Somehow he managed to touch his thumb to the base of his pinkie with only a grunt. He held his hand like that for a few moments, letting the pain recede to a dull ache. To his surprise, the white bandages didn't erupt into a blossom of arterial blood.
The cop was still talking to the doctor.
Now comes the hard part.
This was where he had a chance to undo everything the doctors had done. He took a deep breath, and pulled his arm back, pulling his hand through the cuff. It felt as if he was trying to tear his hand off. First the bandages caught on the edge of the cuff, then they began to rip and peel off his hand. The tape holding the gauze felt as if it was made of tiny metal hooks embedded in his skin. He clenched his teeth and stopped breathing to keep from crying out. His eyes watered, and tears streamed down his cheeks.
He didn't stop pulling. The worst thing that could happen was to get his injured hand caught inside the cuff.
The half minute he pulled his hand felt like half an hour. Pain shot up his arm so bad that it caused his bicep to vibrate. Sweat broke out on his arm and forehead, and blood began seeping through the folds in his palm. Between the blood and the sweat, his hand finally slipped free of the cuff, the bandages were left on the other side like shed skin.
For a few long seconds, all Chuck could do was lay back and breathe. The cop was still talking, but any second he could turn the corner. There was no way he could afford to stop now.

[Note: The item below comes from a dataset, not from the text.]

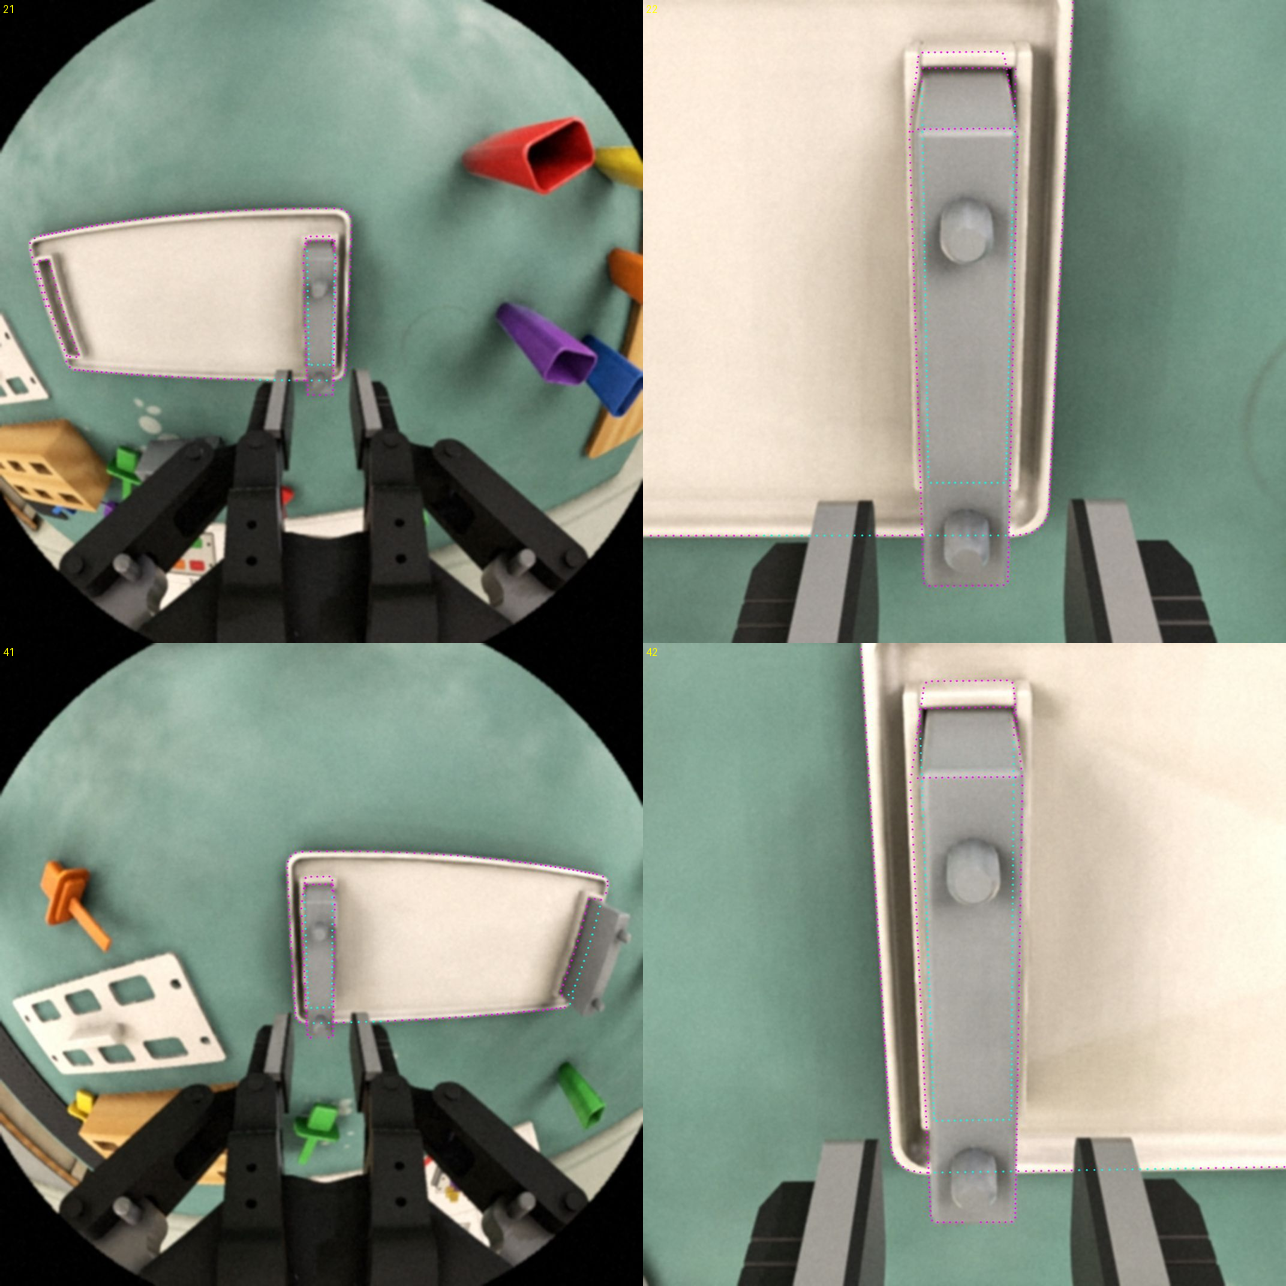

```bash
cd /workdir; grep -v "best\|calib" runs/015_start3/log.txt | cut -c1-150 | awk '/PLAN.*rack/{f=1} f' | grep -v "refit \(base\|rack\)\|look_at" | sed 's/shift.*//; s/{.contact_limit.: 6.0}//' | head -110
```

What he saw of his hand was an ugly mass of black bruising and stitches. He didn't look too closely. He lay back, breathing heavily, as he fumbled with the strap on his chest. Every movement hurt his hand, but nothing like what he'd just gone through. The main problem was the fact that he had to work with only his last two fingers and his thumb. He couldn't move his index or middle finger at all.
The strap fell away and Chuck sat up. When he did, he had to make a panicked grab for the chart, which had escaped to slide to ground. Chuck grabbed it, leaning so far over that he thought the stretcher would tip over. He clasped the chart between his thumb and little finger. The pressure he exerted felt as if it was dislocating his pinkie. It wasn't enough. The chart slowly slipped though his fingers, sliding on the blood and sweat covering his hand.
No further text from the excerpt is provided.